Je parcoure les trois kilomètres en deux ou trois minutes. La voiture passe sous la voie ferrée, zizague entre les plots, évite un piéton qui sort de la gare puis franchie le pont au dessus de la nationale 10. Un goût amer me traverse la gorge. Celui de ne pas avoir vraiment envie de revenir par ici. Je contemple ce chemin à la chaleur du chauffage de la voiture. Je me souviens de ces quatre années à le faire en vélo, les doigts à l'air - pas le temps de chercher les gants -, la pollution dans le nez, les phalanges rouges ou le dos trempé à l'arrivée en cours.
Je revois les quatre voies intra-urbaine, les rond-points qui étaient le jeu de mon trajet.
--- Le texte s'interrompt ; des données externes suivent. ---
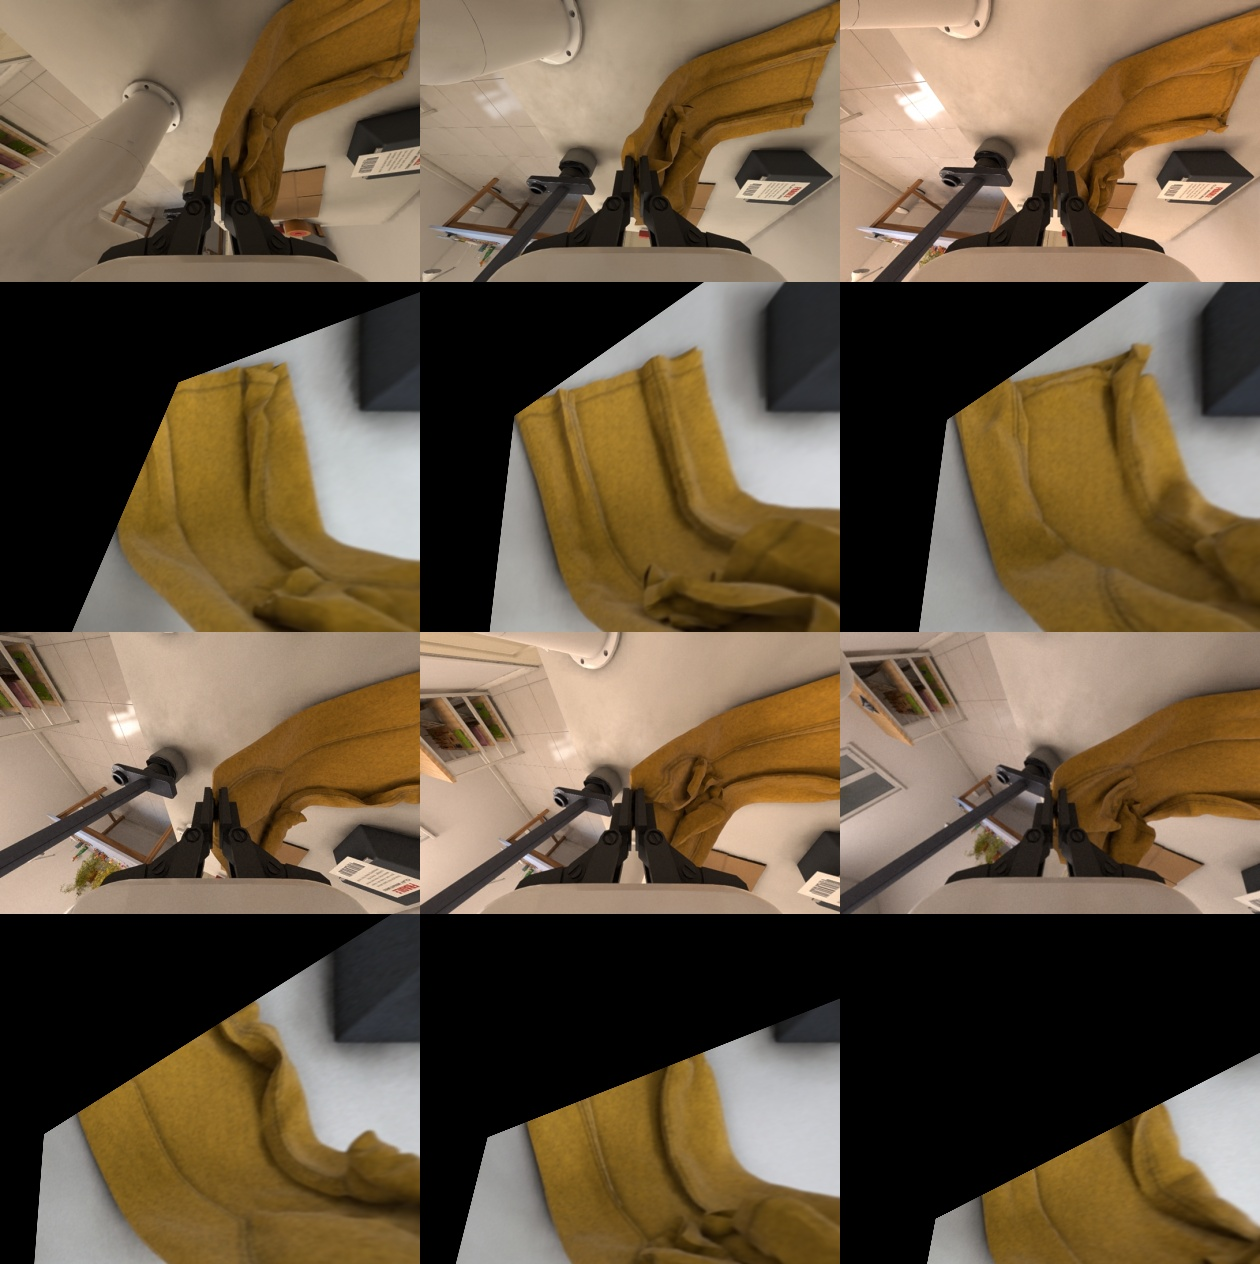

Cette course contre la montre constante pour montrer mon respect à un prof en ne dépassant pas les cinq minutes de retard à son cours.
La pendule indique deux heures du matin. Je pense aux retours tardifs de chez Juliette, parfois en vélo, parfois -avec un peu de chance- en voiture avec mon frère. Je repense à toutes ces après-midi dans sa vie, toutes ces soirées ou nuits dans son lit.
"J'étais jeune" me dis-je. Le petit con sur la banquette arrière confirme. Il a sorti les poils de sa chemise, et la veste de costard. Ce petit con s'apprête à passer son bac alors que j'ai à peine conscience d'avoir obtenu le miens.
Je me sens rattrappé et baisé par cette génération qui me suit. Peut-être ne s'amuse-t-elle pas plus que moi au même âge, mais elle donne la sensation du contraire. Son amie me charme, son écharpe orange, son sac en toile... Une sensation de la revoir quelques semaines après notre première rencontre... deux ans plus tôt. A cette âge, les années comptent. Elle est devenue une femme, c'est la femme, c'est celle que je veux ce soir. Je retourne quelques années plus tôt, je me souviens des conseils réciproques avec Gus durant les soirées.
Je parviens à me faire inviter. L'adolescence m'attaque, je suis le seul à avoir déjà tenu un bulletin de vote. L'humiliation est à son comble, je pense à "dix et des poussières." Je m'approche d'elle, lui propose d'aller faire un tour. Elle attrappe ses affaires, exécute quelques au revoir et me suit. Je l'emmène à la voiture. Peu de choses ont changé, la musique sur le chemin n'est plus la même. Le mouv' et Ouifm se sont fait remplacés par le lecteur mp3.
Nous montons doucement les marches dans le noir, main dans la main. Sentiment de transgression. Arrivée dans ma chambre, elle est vide. Mon chez moi n'est pas là, mon chez moi est nulle part et mes meubles sont là-bas. Je retire ma veste, enlève son manteau, et ouvre son gilet. Je suis étonné de la jouissance ressentie au contact d'une peau de seulement trois ans plus jeune que le mienne.
De douceur en caresses, je la déshabille doucement, voit apparaître son corps, caresse ses sens et profite de sa satisfaction. Elle ferme ses yeux. Je perçois la découverte de nouvelles choses et j'exalte de partager ma culture en un domaine si délicat.